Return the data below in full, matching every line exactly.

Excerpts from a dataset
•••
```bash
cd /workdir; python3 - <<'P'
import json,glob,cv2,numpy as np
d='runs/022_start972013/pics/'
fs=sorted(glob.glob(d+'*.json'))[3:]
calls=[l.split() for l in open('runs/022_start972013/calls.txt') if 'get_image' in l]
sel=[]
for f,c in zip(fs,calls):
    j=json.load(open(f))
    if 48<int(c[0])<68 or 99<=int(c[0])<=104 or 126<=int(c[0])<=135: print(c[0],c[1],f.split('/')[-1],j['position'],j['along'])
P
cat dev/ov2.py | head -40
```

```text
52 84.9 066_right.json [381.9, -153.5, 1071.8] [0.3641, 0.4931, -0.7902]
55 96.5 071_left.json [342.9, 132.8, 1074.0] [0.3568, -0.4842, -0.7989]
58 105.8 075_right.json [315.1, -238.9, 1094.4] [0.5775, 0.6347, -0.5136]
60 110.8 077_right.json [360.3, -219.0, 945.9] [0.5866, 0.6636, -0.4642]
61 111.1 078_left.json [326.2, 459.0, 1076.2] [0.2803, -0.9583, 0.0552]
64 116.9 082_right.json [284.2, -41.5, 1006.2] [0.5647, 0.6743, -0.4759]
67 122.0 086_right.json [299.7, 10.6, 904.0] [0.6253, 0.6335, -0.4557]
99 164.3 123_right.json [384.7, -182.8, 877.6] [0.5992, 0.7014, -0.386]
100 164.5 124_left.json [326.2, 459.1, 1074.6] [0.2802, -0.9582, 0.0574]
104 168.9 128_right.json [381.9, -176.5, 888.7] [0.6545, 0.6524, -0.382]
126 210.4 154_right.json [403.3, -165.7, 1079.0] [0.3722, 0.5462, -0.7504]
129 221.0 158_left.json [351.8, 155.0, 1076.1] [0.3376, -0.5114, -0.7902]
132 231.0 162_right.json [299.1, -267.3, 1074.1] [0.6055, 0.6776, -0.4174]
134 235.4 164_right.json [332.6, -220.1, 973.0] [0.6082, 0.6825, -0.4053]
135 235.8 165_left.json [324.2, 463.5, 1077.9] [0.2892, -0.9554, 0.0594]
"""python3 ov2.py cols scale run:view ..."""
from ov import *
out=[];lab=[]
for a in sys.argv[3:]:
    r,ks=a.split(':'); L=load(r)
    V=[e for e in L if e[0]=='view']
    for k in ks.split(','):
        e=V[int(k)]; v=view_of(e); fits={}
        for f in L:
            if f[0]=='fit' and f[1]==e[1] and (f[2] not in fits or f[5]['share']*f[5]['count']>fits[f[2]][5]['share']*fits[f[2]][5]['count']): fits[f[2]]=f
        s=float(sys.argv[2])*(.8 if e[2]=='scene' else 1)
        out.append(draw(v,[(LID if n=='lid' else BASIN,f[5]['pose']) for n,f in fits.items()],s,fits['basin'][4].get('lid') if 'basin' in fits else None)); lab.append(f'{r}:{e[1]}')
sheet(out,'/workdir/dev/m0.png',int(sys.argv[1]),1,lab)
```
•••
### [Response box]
```bash
cd /workdir; python3 - <<'P'
import json,glob,cv2,numpy as np
d='runs/022_start972013/pics/'
fs=sorted(glob.glob(d+'*.json'))[3:]
calls=[l.split() for l in open('runs/022_start972013/calls.txt') if 'get_image' in l]
sel=[]
for f,c in zip(fs,calls):
    j=json.load(open(f))
    if 48<int(c[0])<68 or 99<=int(c[0])<=104 or 126<=int(c[0])<=135: print(c[0],c[1],f.split('/')[-1],j['position'],j['along'])
P
cat dev/ov2.py | head -40
```

```text
52 84.9 066_right.json [381.9, -153.5, 1071.8] [0.3641, 0.4931, -0.7902]
55 96.5 071_left.json [342.9, 132.8, 1074.0] [0.3568, -0.4842, -0.7989]
58 105.8 075_right.json [315.1, -238.9, 1094.4] [0.5775, 0.6347, -0.5136]
60 110.8 077_right.json [360.3, -219.0, 945.9] [0.5866, 0.6636, -0.4642]
61 111.1 078_left.json [326.2, 459.0, 1076.2] [0.2803, -0.9583, 0.0552]
64 116.9 082_right.json [284.2, -41.5, 1006.2] [0.5647, 0.6743, -0.4759]
67 122.0 086_right.json [299.7, 10.6, 904.0] [0.6253, 0.6335, -0.4557]
99 164.3 123_right.json [384.7, -182.8, 877.6] [0.5992, 0.7014, -0.386]
100 164.5 124_left.json [326.2, 459.1, 1074.6] [0.2802, -0.9582, 0.0574]
104 168.9 128_right.json [381.9, -176.5, 888.7] [0.6545, 0.6524, -0.382]
126 210.4 154_right.json [403.3, -165.7, 1079.0] [0.3722, 0.5462, -0.7504]
129 221.0 158_left.json [351.8, 155.0, 1076.1] [0.3376, -0.5114, -0.7902]
132 231.0 162_right.json [299.1, -267.3, 1074.1] [0.6055, 0.6776, -0.4174]
134 235.4 164_right.json [332.6, -220.1, 973.0] [0.6082, 0.6825, -0.4053]
135 235.8 165_left.json [324.2, 463.5, 1077.9] [0.2892, -0.9554, 0.0594]
"""python3 ov2.py cols scale run:view ..."""
from ov import *
out=[];lab=[]
for a in sys.argv[3:]:
    r,ks=a.split(':'); L=load(r)
    V=[e for e in L if e[0]=='view']
    for k in ks.split(','):
        e=V[int(k)]; v=view_of(e); fits={}
        for f in L:
            if f[0]=='fit' and f[1]==e[1] and (f[2] not in fits or f[5]['share']*f[5]['count']>fits[f[2]][5]['share']*fits[f[2]][5]['count']): fits[f[2]]=f
        s=float(sys.argv[2])*(.8 if e[2]=='scene' else 1)
        out.append(draw(v,[(LID if n=='lid' else BASIN,f[5]['pose']) for n,f in fits.items()],s,fits['basin'][4].get('lid') if 'basin' in fits else None)); lab.append(f'{r}:{e[1]}')
sheet(out,'/workdir/dev/m0.png',int(sys.argv[1]),1,lab)
```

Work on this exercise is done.